Ancora sulle divergenze tra il compagno Renzi e noi. Per parafrasare, con sprezzo del pericolo e delle proporzioni, la polemica del 1963 tra i comunisti cinesi e Palmiro Togliatti. Il riferimento, invero più angusto, riguarda la riforma della Rai. In attesa di leggere con attenzione un qualche cosa di scritto in linguaggio giuridico, ci si attiene al «testo che seguirà», come ha scritto con arguzia Michele Ainis sul Corriere della sera di sabato 14 marzo.

Per ciò che è dato sapere, però, il quadro che si presenta è persino un po’ peggio di quello cui ci si era riferiti nei giudizi «a caldo». Infatti, il ritornello autunno-inverno del Governo «fuori i partiti dalla Rai» –che fa pensare al tormentone estivo di qualche anno fa vamos a la playa, per insistenza e reiterazione- non trova al momento concreta traduzione nelle ipotesi avanzate dall’esecutivo.
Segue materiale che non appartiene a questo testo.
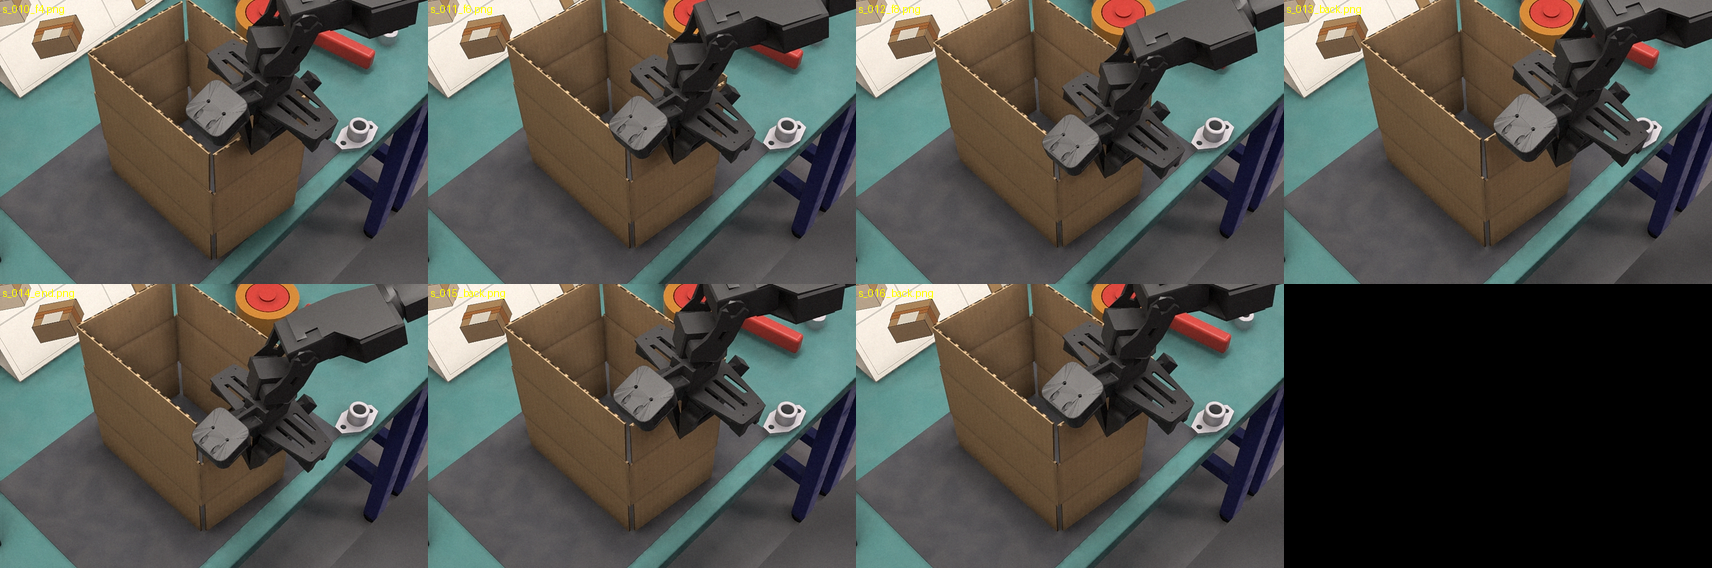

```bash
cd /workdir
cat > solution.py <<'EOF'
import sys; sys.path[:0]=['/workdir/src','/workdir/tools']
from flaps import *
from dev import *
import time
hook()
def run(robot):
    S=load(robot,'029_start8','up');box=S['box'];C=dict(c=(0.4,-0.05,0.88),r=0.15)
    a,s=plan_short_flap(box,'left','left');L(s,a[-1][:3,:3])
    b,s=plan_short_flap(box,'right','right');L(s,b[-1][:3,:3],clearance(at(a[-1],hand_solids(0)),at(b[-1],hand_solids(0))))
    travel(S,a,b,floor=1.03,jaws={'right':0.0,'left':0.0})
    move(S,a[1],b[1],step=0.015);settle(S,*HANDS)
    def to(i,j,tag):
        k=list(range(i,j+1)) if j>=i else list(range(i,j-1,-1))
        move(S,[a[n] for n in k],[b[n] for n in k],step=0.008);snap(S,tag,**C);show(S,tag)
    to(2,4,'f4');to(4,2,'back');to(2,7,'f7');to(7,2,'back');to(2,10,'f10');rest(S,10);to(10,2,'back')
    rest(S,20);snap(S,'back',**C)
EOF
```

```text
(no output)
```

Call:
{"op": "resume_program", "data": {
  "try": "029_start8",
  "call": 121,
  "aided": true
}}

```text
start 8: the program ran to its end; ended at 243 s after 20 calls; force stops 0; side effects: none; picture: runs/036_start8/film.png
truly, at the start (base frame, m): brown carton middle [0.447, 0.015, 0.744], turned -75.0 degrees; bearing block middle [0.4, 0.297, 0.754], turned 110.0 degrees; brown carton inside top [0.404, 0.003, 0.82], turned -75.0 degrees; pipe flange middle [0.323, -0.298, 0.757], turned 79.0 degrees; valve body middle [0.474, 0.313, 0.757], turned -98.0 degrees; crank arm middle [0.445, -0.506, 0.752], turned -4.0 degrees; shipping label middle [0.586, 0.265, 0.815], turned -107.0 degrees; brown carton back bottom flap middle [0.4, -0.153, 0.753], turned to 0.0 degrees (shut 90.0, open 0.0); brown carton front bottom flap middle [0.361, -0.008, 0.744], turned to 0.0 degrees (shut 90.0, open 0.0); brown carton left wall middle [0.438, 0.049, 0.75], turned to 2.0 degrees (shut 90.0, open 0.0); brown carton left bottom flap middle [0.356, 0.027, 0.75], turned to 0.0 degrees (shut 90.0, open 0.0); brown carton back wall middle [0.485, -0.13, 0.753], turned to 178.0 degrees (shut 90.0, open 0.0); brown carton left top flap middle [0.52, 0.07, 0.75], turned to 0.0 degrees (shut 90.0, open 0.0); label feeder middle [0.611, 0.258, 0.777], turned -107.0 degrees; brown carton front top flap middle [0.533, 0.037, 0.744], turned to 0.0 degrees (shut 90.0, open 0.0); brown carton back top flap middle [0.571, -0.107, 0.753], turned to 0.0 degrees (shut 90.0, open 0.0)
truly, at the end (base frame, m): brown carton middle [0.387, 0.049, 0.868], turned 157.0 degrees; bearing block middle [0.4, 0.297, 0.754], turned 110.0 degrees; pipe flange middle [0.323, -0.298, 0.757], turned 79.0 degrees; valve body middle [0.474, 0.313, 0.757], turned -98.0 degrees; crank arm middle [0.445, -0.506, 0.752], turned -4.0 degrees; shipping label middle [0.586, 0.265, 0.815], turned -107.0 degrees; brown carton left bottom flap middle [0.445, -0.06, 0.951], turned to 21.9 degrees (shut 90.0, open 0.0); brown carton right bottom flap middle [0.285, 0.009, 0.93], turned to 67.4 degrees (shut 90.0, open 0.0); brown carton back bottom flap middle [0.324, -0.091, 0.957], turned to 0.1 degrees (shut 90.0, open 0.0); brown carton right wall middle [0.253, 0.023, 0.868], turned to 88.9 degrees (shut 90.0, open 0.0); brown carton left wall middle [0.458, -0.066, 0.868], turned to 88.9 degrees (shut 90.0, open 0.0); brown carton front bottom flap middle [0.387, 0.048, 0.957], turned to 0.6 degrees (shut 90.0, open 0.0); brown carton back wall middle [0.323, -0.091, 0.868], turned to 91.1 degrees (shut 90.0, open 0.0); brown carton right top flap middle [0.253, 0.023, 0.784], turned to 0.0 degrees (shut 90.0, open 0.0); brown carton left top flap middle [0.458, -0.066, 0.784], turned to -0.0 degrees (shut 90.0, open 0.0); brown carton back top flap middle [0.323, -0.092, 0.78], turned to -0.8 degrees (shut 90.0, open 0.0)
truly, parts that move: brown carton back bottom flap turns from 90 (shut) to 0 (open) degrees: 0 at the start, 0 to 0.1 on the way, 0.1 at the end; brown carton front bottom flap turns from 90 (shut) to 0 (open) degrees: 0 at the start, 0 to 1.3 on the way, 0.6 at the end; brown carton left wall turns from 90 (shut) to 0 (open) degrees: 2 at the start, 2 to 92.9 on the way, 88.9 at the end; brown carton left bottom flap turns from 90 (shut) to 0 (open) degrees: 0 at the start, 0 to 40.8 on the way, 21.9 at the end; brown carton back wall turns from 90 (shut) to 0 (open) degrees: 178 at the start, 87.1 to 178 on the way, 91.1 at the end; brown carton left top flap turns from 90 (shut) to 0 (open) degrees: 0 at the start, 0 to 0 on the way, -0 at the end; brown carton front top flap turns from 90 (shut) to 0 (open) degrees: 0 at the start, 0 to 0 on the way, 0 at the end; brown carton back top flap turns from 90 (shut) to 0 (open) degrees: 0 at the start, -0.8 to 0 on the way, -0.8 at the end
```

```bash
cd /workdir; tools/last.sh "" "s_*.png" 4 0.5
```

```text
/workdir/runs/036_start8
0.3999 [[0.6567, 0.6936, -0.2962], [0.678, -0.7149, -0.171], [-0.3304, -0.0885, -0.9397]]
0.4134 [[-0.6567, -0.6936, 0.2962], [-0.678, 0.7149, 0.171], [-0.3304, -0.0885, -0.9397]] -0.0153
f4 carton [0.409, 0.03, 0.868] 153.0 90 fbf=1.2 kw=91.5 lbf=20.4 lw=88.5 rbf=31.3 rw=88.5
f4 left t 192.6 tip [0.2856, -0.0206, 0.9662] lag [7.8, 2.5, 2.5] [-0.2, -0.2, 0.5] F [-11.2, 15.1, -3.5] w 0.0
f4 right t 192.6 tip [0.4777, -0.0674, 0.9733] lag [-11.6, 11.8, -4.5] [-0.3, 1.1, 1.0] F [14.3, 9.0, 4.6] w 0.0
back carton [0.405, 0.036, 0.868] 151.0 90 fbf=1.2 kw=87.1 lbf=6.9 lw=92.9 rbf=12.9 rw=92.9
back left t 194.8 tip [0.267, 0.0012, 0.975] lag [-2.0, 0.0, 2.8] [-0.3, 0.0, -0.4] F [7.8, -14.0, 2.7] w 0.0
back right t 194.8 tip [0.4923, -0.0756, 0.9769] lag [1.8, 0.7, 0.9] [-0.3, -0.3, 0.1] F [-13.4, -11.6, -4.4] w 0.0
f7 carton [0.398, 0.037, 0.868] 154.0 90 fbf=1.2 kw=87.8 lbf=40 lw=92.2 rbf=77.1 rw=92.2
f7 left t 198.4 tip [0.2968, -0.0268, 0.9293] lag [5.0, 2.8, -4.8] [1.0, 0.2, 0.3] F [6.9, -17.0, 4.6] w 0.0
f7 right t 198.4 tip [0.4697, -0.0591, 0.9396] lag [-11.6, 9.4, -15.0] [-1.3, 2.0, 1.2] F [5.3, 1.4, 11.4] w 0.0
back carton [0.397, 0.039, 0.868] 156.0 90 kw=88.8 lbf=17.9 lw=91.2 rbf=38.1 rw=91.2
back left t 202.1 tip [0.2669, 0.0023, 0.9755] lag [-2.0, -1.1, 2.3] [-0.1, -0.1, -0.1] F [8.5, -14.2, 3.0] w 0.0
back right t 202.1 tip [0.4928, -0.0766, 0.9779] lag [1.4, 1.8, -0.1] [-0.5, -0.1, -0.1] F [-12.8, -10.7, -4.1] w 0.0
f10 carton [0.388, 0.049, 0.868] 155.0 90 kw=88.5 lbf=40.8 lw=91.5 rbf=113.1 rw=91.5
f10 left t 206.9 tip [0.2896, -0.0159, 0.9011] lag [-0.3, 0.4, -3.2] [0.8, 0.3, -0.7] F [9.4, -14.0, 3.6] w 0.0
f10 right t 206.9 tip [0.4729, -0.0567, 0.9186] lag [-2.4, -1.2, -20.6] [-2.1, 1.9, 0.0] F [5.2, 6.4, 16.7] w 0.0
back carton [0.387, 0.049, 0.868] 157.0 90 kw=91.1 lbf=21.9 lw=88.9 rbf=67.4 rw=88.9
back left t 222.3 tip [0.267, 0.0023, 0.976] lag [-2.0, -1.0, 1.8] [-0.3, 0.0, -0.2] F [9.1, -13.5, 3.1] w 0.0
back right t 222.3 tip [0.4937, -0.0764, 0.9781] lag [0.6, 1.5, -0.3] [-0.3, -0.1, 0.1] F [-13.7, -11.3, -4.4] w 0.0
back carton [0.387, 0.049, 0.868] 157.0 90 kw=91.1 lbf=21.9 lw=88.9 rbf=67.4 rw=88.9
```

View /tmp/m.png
Se tutto si dovesse ridurre, infatti, al passaggio da nove consiglieri di amministrazione a sette, di cui ben quattro eletti dalle Camere, altro che rivoluzione copernicana.

Tra l’altro, come è stato segnalato in tempo reale da Roberto Zaccaria, l’eventuale affidamento della scelta al Parlamento in seduta comune richiederebbe una modifica costituzionale, visto che le casistiche sono tassativamente previste dalla Carta. Quindi, lo spirito dei partiti rientra dalla porta, neppure dalla finestra.

Prova ne sia che l’obsoleta Commissione di vigilanza (pensata in epoca di monopolio) rimane e ribadisce la bardatura di un meccanismo di governance nient’affatto semplificato. Inoltre, due consiglieri sarebbero indicati dal Ministero dell’economia e uno – il prediletto – assurgerebbe al ruolo di amministratore delegato. E’ lecito chiedersi dove stia la vera novità.

Se si analizza la questione in punto di forma, c’è solo da ricordare che l’attuale vertice ha già amplissimi poteri, previsti dalla (ahinoi) legge Gasparri e dallo stesso statuto dell’azienda. Se, invece, si intende introdurre una «rottura» simbolica, alla Marchionne per dire, allora articoli e commi contano ben poco. Il contentino offerto alla cultura partecipativa viene a ridursi al componente designato dai dipendenti: proprio poco e persino imbarazzante.

Suvvia. Che senso ha dibattere ossessivamente di modalità di nomina, di criteri di scelta, dei ruoli e funzioni senza chiarire visioni e linee generali?

Cosa deve diventare, insomma, il servizio pubblico nell’epoca in cui le previsioni sull’evoluzione delle tecniche e dei modelli di consumo si stanno avverando? Servono tanto una strategia industriale quanto un’opzione culturale. Il resto viene di conseguenza.

Quand’anche resuscitasse Steve Jobs e si accampasse a viale Mazzini che farebbe? E non è credibile rispondere a simile interrogativo senza rimettere mano all’intero universo dei media, aprendo la strada ad un effettivo sviluppo integrato, superando concentrazioni e conflitti di interessi.

Insomma, non di sola governance vive la Rai. Non ha senso tenere i tavoli (editoria, banda larga, industria dell’audiovisivo, diritti e doveri nella Rete) separati e incomunicanti . Così, un’altra occasione andrà perduta.

Si è detto in coro che ciò che si annuncia ha il sapore di una controriforma, di un viaggio nel passato, con il rischio di andare contro la giurisprudenza della Consulta. Non sarebbe meglio, allora, prendere in esame le varie proposte di legge già depositate e invitare gli interlocutori coinvolti ad un confronto impegnativo e trasparente?

Parrebbe logico. A meno che il disegno, a pensar male, sia altro.